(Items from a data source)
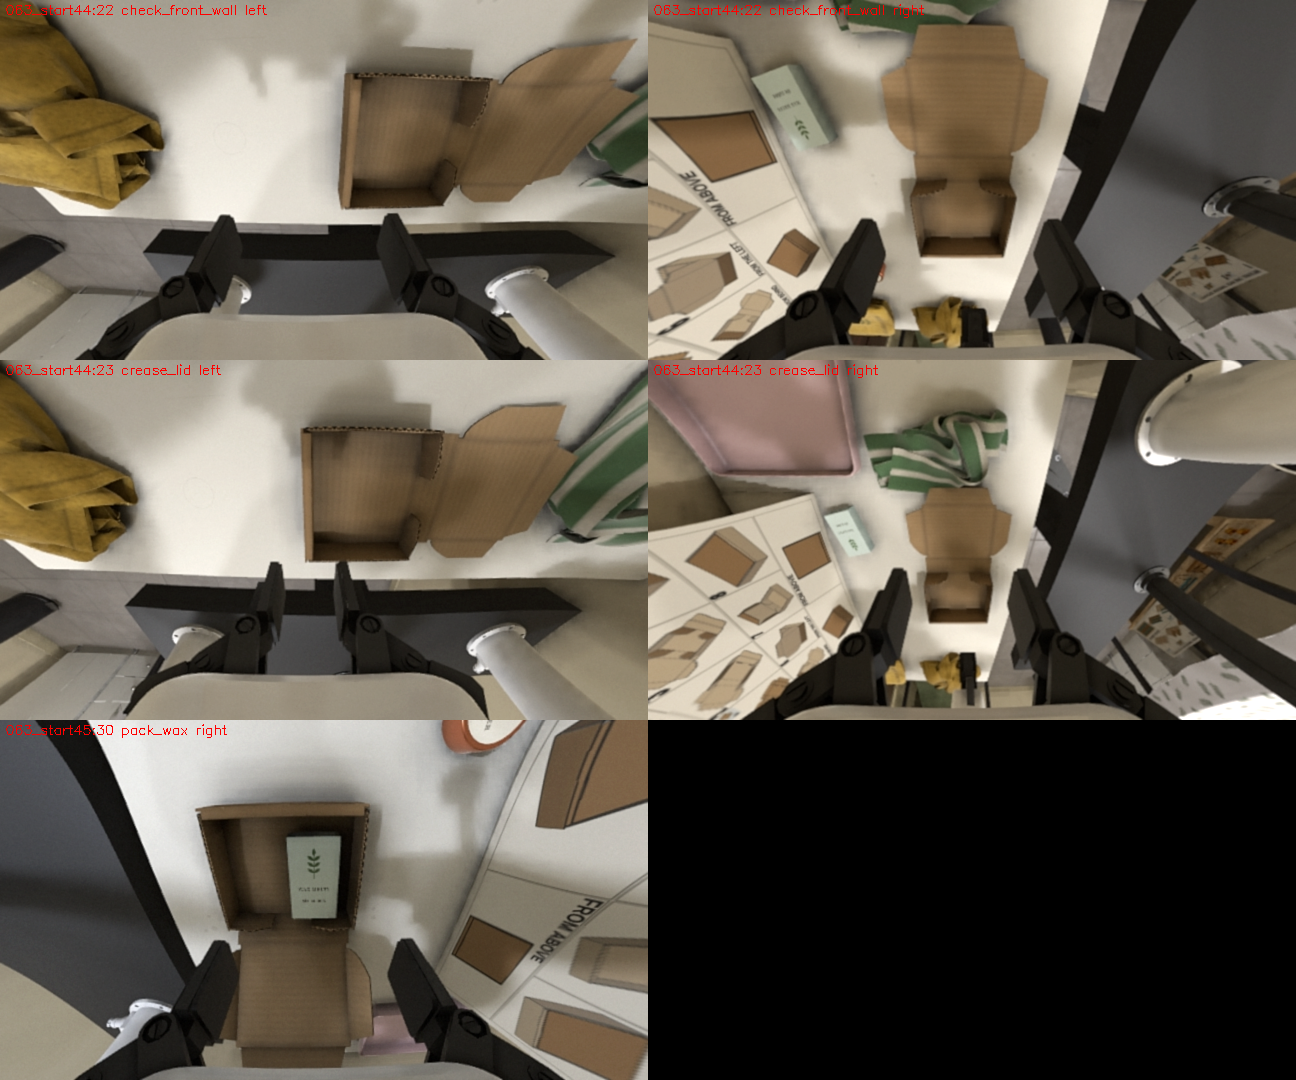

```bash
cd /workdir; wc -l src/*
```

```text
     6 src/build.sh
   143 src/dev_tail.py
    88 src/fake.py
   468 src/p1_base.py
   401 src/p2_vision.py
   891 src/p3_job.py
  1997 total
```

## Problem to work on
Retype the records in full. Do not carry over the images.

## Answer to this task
```bash
cd /workdir; wc -l src/*
```

```text
     6 src/build.sh
   143 src/dev_tail.py
    88 src/fake.py
   468 src/p1_base.py
   401 src/p2_vision.py
   891 src/p3_job.py
  1997 total
```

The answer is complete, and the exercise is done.